Practical BM25 - Part 3: Considerations for Picking b and k1 in Elasticsearch
This is the final post in the three-part Practical BM25 series about similarity ranking (relevancy). If you're just joining, check out Part 1: How Shards Affect Relevance Scoring in Elasticsearch and Part 2: The BM25 Algorithm and its Variables.
Picking b and k1
It’s worth noting that picking b and k1 are generally not the first thing to do when your users aren’t finding documents quickly. The default values of b = 0.75 and k1 = 1.2 work pretty well for most corpuses, so you’re likely fine with the defaults. More likely, you want to start with something like:
- Boosting or adding constant scores for things like exact phrase matches in a bool query
- Making use of synonyms to match other terms the user may be interested in
- Adding fuzziness, typeahead, phonetic matching, stemming, and other text/analysis components to help with misspellings, language differences, etc.
- Adding or using a function score to decay the scores of older documents or documents which are further geographically from the end user
Part of what makes Elasticsearch so powerful is how expressive you can be with these primitives to create a very robust search experience. But let’s say you’ve done everything else and want to look at the last mile of b and k1... how do you choose them?
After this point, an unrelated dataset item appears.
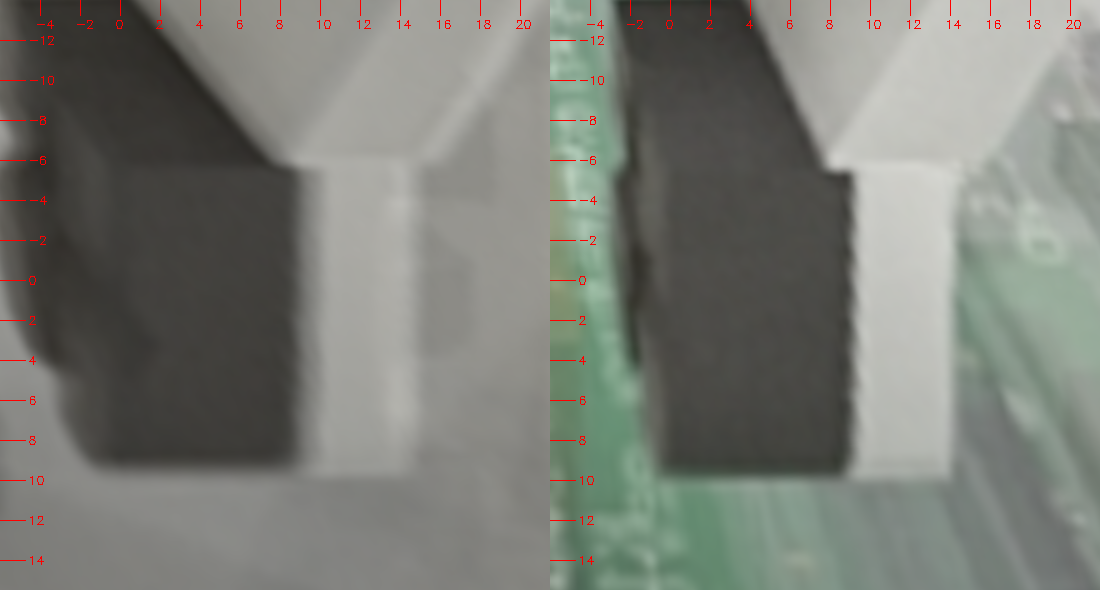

It’s been fairly well studied that there are no “best” b and k1 values for all data/queries. Users that do change the b and k1 parameters typically do so incrementally by evaluating each increment. The Rank Eval API in Elasticsearch can help with the evaluation stage.
When experimenting with b and k1, you should first consider their bounds. I would also suggest looking into past experiments to give you a rough feel for the type of experimentation you may be interested in doing — especially if you’re just getting into this for the first time:
- b needs to be between 0 and 1. Many experiments test values in increments of around 0.1 and most experiments seem to show the optimal b to be in a range of 0.3-0.9 (Lipani, Lupu, Hanbury, Aizawa (2015); Taylor, Zaragoza, Craswell, Robertson, Burges (2006); Trotman, Puurula, Burgess (2014); etc.)
- k1 is typically evaluated in the 0 to 3 range, though there’s nothing to stop it from being higher. Many experiments have focused on increments of 0.1 to 0.2 and most experiments seem to show the optimal k1 to be in a range of 0.5-2.0
For k1, you should be asking, “when do we think a term is likely to be saturated?” For very long documents like books — especially fictional or multi-topic books — it’s very likely to have a lot of different terms several times in a work, even when the term isn’t highly relevant to the work as a whole. For example, “eye” or “eyes” can appear hundreds of times in a fictional book even when “eyes” are not one of the the primary subjects of the book. A book that mentions “eyes” a thousand times, though, likely has a lot more to do with eyes. You may not want terms to be saturated as quickly in this situation, so there’s some suggestion that k1 should generally trend toward larger numbers when the text is a lot longer and more diverse. For the inverse situation, it’s been suggested to set k1 on the lower side. It’s very unlikely that a collection of short news articles would have “eyes” dozens to hundreds of times without being highly related to eyes as a subject.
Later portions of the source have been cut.